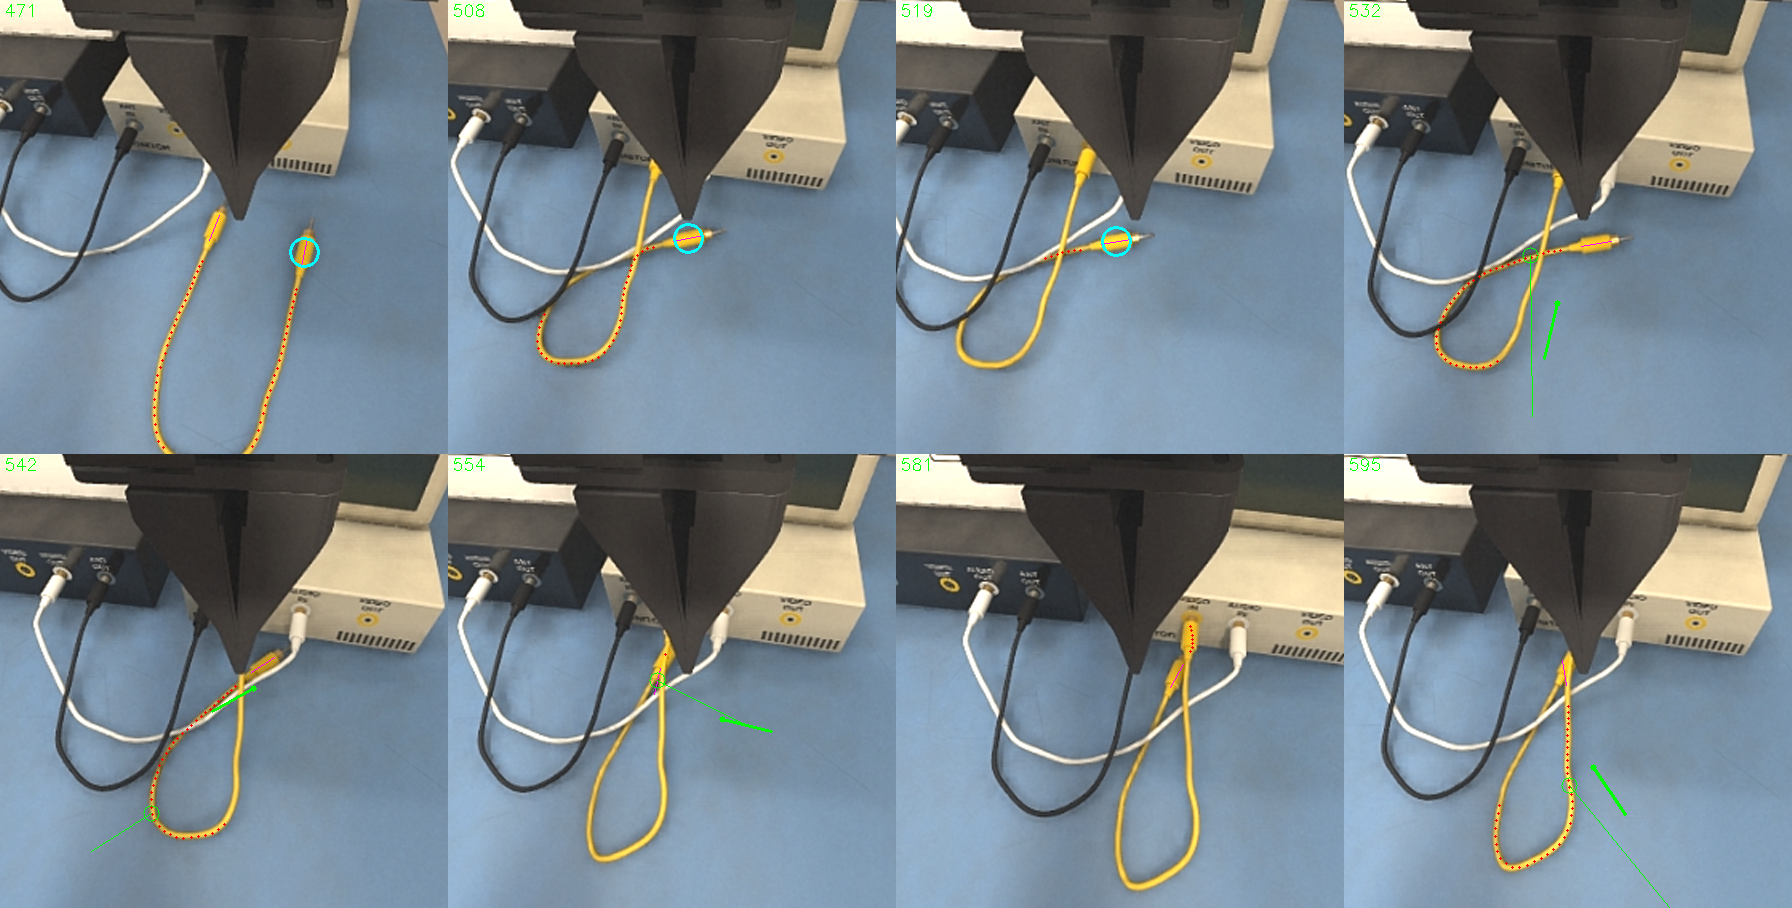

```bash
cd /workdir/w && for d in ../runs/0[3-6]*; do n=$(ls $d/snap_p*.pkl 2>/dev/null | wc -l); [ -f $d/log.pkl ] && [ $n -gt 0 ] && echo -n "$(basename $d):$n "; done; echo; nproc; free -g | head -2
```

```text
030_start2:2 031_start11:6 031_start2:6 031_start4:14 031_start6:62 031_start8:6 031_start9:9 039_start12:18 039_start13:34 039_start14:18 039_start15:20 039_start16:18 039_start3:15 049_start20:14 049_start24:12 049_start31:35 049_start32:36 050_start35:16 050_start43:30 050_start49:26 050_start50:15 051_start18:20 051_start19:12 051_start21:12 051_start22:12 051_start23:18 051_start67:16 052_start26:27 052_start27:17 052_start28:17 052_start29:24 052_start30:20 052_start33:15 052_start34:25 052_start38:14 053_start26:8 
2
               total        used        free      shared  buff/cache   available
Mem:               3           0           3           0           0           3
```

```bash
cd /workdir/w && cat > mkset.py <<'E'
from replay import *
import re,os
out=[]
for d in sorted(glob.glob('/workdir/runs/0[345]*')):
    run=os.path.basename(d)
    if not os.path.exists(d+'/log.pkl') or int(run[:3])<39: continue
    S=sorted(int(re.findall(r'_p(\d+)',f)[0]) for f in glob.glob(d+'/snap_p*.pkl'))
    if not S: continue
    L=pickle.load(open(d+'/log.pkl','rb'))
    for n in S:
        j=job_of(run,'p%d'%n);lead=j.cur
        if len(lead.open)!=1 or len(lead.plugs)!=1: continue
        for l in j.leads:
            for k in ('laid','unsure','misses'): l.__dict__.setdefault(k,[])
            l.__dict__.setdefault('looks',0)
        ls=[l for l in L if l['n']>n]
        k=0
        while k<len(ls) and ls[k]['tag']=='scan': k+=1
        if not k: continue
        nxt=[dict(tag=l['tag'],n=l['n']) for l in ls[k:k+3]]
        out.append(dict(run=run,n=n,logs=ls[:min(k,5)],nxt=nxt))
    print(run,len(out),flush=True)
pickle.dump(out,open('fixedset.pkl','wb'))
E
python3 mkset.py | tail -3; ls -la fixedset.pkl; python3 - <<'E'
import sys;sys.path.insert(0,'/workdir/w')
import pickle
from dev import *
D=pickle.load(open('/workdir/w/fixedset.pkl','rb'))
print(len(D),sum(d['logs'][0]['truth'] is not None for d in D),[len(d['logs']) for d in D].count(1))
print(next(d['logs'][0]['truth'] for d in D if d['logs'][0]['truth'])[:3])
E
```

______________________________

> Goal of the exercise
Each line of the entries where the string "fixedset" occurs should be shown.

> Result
pickle.dump(out,open('fixedset.pkl','wb'))
python3 mkset.py | tail -3; ls -la fixedset.pkl; python3 - <<'E'
D=pickle.load(open('/workdir/w/fixedset.pkl','rb'))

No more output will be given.